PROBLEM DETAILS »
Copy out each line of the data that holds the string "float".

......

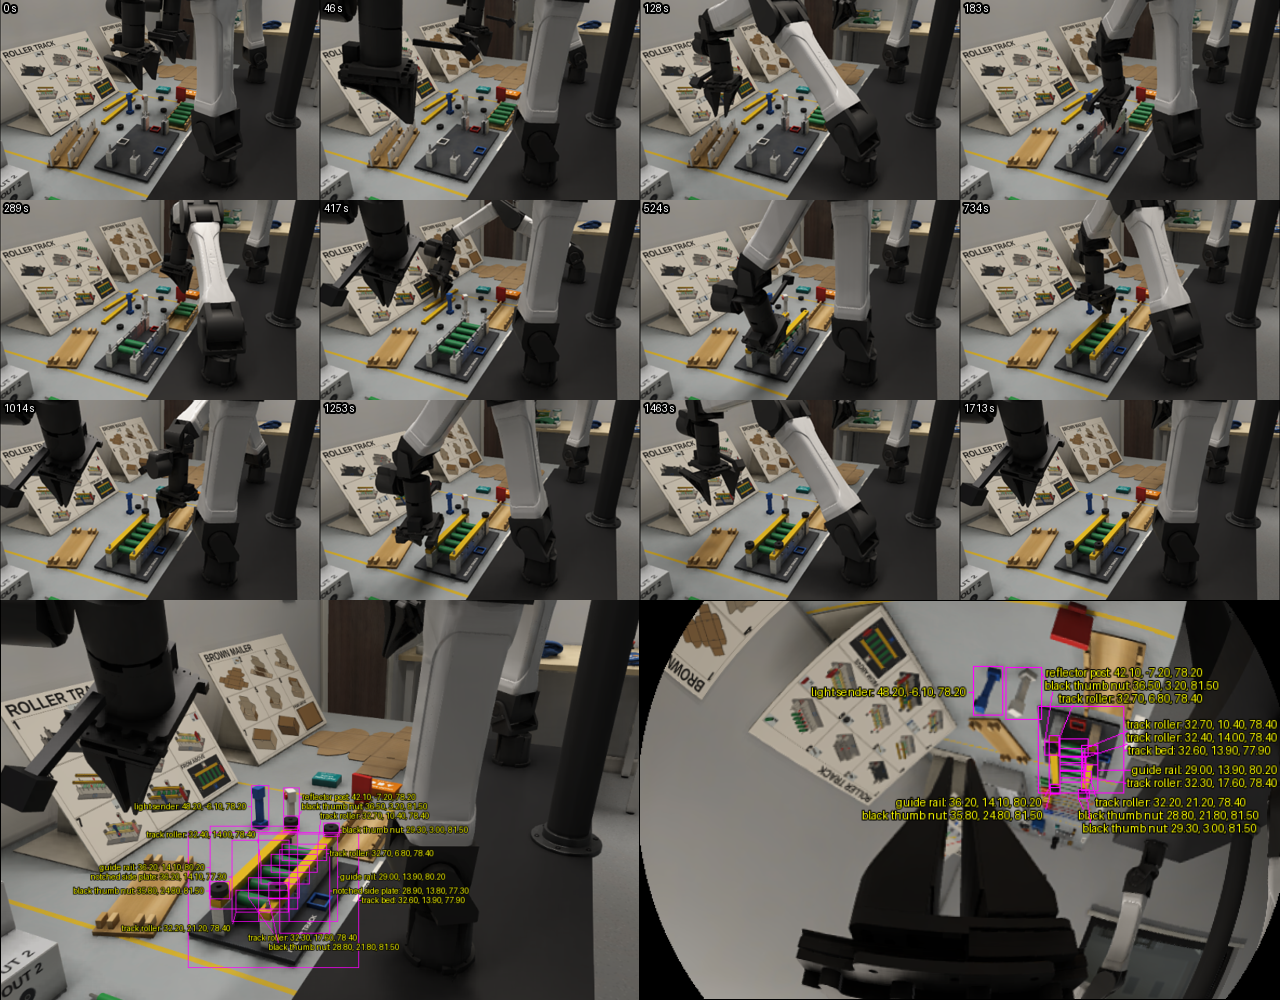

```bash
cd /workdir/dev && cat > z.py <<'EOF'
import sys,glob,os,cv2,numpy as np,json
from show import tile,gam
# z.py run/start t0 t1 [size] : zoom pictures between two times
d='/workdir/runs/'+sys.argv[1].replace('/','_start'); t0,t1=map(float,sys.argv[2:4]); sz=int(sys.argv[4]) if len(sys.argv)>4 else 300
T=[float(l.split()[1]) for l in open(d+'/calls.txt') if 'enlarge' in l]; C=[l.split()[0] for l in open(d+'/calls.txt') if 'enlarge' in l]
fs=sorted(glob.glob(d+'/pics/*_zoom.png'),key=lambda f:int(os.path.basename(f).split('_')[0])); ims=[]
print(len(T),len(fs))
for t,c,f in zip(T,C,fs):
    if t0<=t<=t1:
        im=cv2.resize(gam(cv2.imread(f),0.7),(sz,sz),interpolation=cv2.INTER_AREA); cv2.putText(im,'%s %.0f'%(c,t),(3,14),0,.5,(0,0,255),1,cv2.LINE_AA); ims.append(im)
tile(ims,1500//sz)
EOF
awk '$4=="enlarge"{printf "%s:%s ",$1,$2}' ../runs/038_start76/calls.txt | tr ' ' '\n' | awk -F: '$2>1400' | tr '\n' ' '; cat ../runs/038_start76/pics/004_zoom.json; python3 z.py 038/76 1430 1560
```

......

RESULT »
d='/workdir/runs/'+sys.argv[1].replace('/','_start'); t0,t1=map(float,sys.argv[2:4]); sz=int(sys.argv[4]) if len(sys.argv)>4 else 300
T=[float(l.split()[1]) for l in open(d+'/calls.txt') if 'enlarge' in l]; C=[l.split()[0] for l in open(d+'/calls.txt') if 'enlarge' in l]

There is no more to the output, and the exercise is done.